Can I definitely convert my loft?

If your house has a loft, there is a good chance it can be converted into liveable space. But the harder that is to do, the more likely you are to run into problems with planning permission or cost. So first things to consider are:

  • Is there enough room to fit a new staircase going into the loft?
  • Is there enough head height at the top of the stairs? Head heights on landing and stairs must be a minimum of 2m (or 1.9m for a loft landing if that's the most you achieve) once floors and ceilings are in place. As a rule of thumb, we would recommend that you check you currently have a floor-to-internal-ridge height of 2.2/2.3m in the unconverted loft - anything less will make conversion complicated and potentially much more expensive
  • Is there a water tank in the loft? Or anything else you will have to move?

The only automatic dealbreaker here is the stairs, although even if you think you don't have enough room, it’s worth talking to an architect – they might be able to suggest something you never thought of. In terms of build cost and either not needing or getting planning permission, ideally you don’t want to have to raise the maximum height of your roof.

What I want to use my new loft for is…

One common mistake people make with loft conversions is to make a start without thinking about what the new room or rooms are going to be used for.

But there are lots of decisions you will have to make that will be completely different depending on whether you want to add a new office room, a master bedroom, kids’ bedrooms, playroom, living room or gym.

That doesn’t mean that you will be stuck forever with your current choice, but to make the best decisions about where to place windows or built-in storage, for instance, it really helps if you think from the inside out.

If you build a shell and then decide how to fill it, you could find yourself having to make compromises and awkward adjustments. So before you move ahead, sort through your loft conversion ideas and set your priorities. 

Cosy loft conversion living area under skylight with soft pink walls, featuring a stylish white TV cabinet, a full-length mirror, and chic decor including a copper pendant light and blue tufted ottoman, perfect for a modern home interior.
By Urbanist Architecture

The main types of loft conversion

Right, so you’ve checked that you can convert your loft, and you’ve decided what you want to do with it. That – along with cost and planning regulations – will help you work out which type of conversion is best for you, and whether you are going to need to extend your roof.

Here are what are generally considered as the four most common loft conversion types, although they can sometimes be used in combination:

Simplified 3D architectural model showcasing a proposed design with three red dormer windows on a white building facade, emphasising modern and functional loft conversion ideas.

Rooflight/Simple room loft conversion

This is the simplest option. You’re not extending the roof – you’re adding windows that lie at the same angle as the rest of the roof.

Most of the work will take place on the inside, where you will need to build a new staircase – unless you are already lucky enough to already have one. You will also need to lay down a proper floor, and probably insulate the room. 

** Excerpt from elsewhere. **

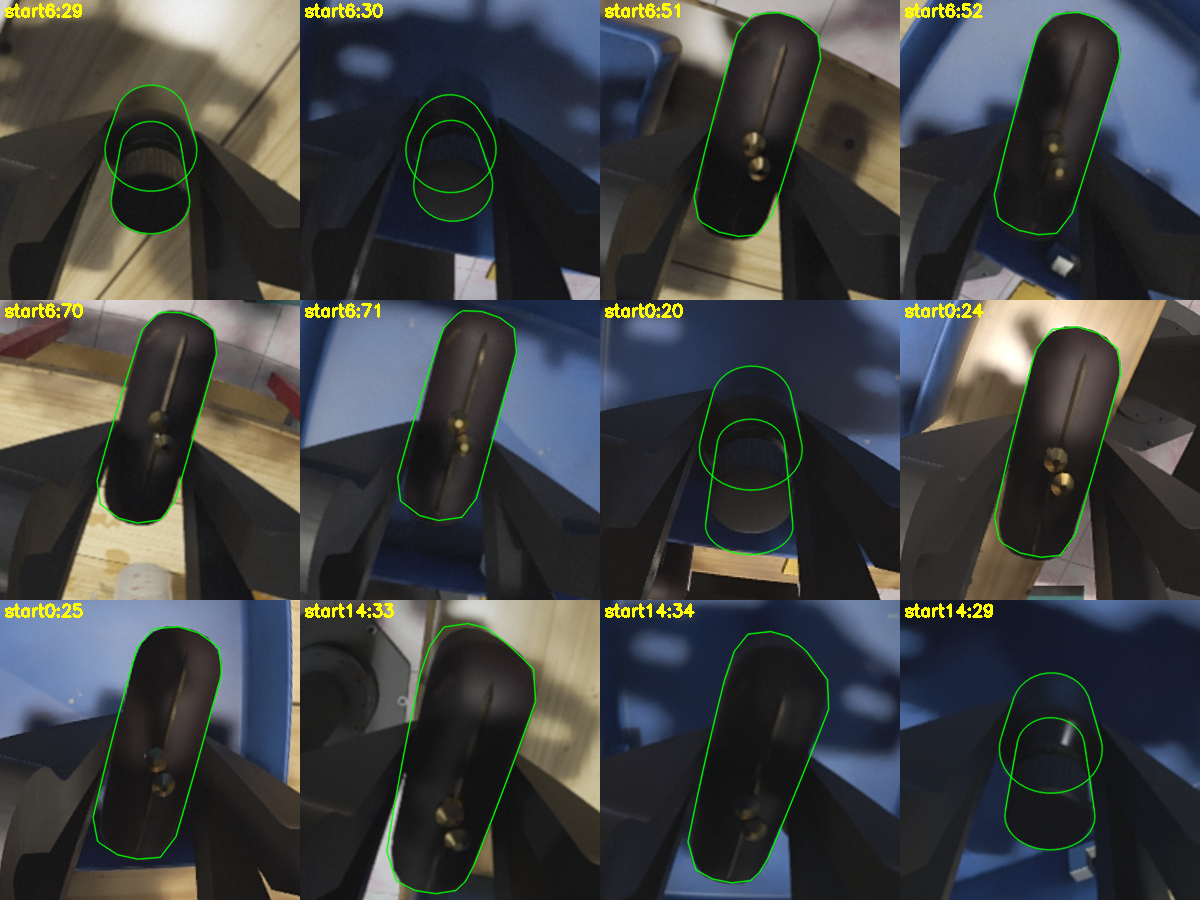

3D conceptual model of a modern architectural design featuring a single large red dormer window on a white structure, illustrating innovative loft conversion ideas for urban homes.

Dormer loft conversion

Most loft conversions use dormer windows. Here, you’re building out so that inside you often have an area of flat, full-height ceiling, and your window is vertical. As well as the extra space created, a dormer window will be less noisy when it rains, and is easier to look out from than a roof light.  

There is a huge variety of conversions using dormers: you can have multiple dormers on the same side of the roof, or dormers front and back, narrow dormers or wide dormers. 

3D model visualisation of a modern loft conversion with a partial red dormer window on a minimalist white architectural structure, illustrating creative use form in building design.

Hip-to-gable loft conversion

If you live in a detached, semi-detached or end-terrace house, you might have a hipped roof. With a hipped roof, the roof slopes on three (semi-detached/end terrace) or four (detached) sides.

With a hip-to-gable loft conversion, one of those slopes is removed and you build out to a vertical wall (gable). Sometimes this type of roof extension is used in combination with a dormer on one of the remaining sloped sides of the roof. 

3D rendering of a modern architectural structure featuring a red dormer extension centered on a row of pitched roof houses, depicting innovative design concepts for residential loft conversions.

Mansard loft conversion

This is the most ambitious and expensive option is mansard loft extension. (It’s also almost certainly the only one that has a pop song named after it). Essentially, with a mansard you’re replacing at least half your existing roof, and sometimes all of it, with a gently sloped or sometimes flat roof with sharply sloped sides.

You get much more new space than with the other types of conversion, but you will need planning permission, and in some areas (eg a conservation area) that could be difficult. And, as you’re getting your builders to do much more work, you will pay a lot more too.

Next up in our ultimate guide, some of the details of your loft conversion you might want to consider.

Aerial view of traditional British townhouses with modern loft conversions, featuring skylights and an extension, set in a suburban neighborhood with detailed roofs and vibrant green surroundings, perfect for residential architecture inspirations.
By Urbanist Architecture

Key things to think about

What do you want your loft to look like from the outside?

Have a look at loft conversions in your neighbourhood. Chances are, they are roughly the same size and shape but if you look carefully, the details and finish of the exterior are quite different.

In theory, if the houses look the same, so should the conversions. In practice, outside of the strictest conservation areas, even many terrace houses have come to look quite different from their neighbours in time. And so it’s not surprising that conversions don’t look identical either.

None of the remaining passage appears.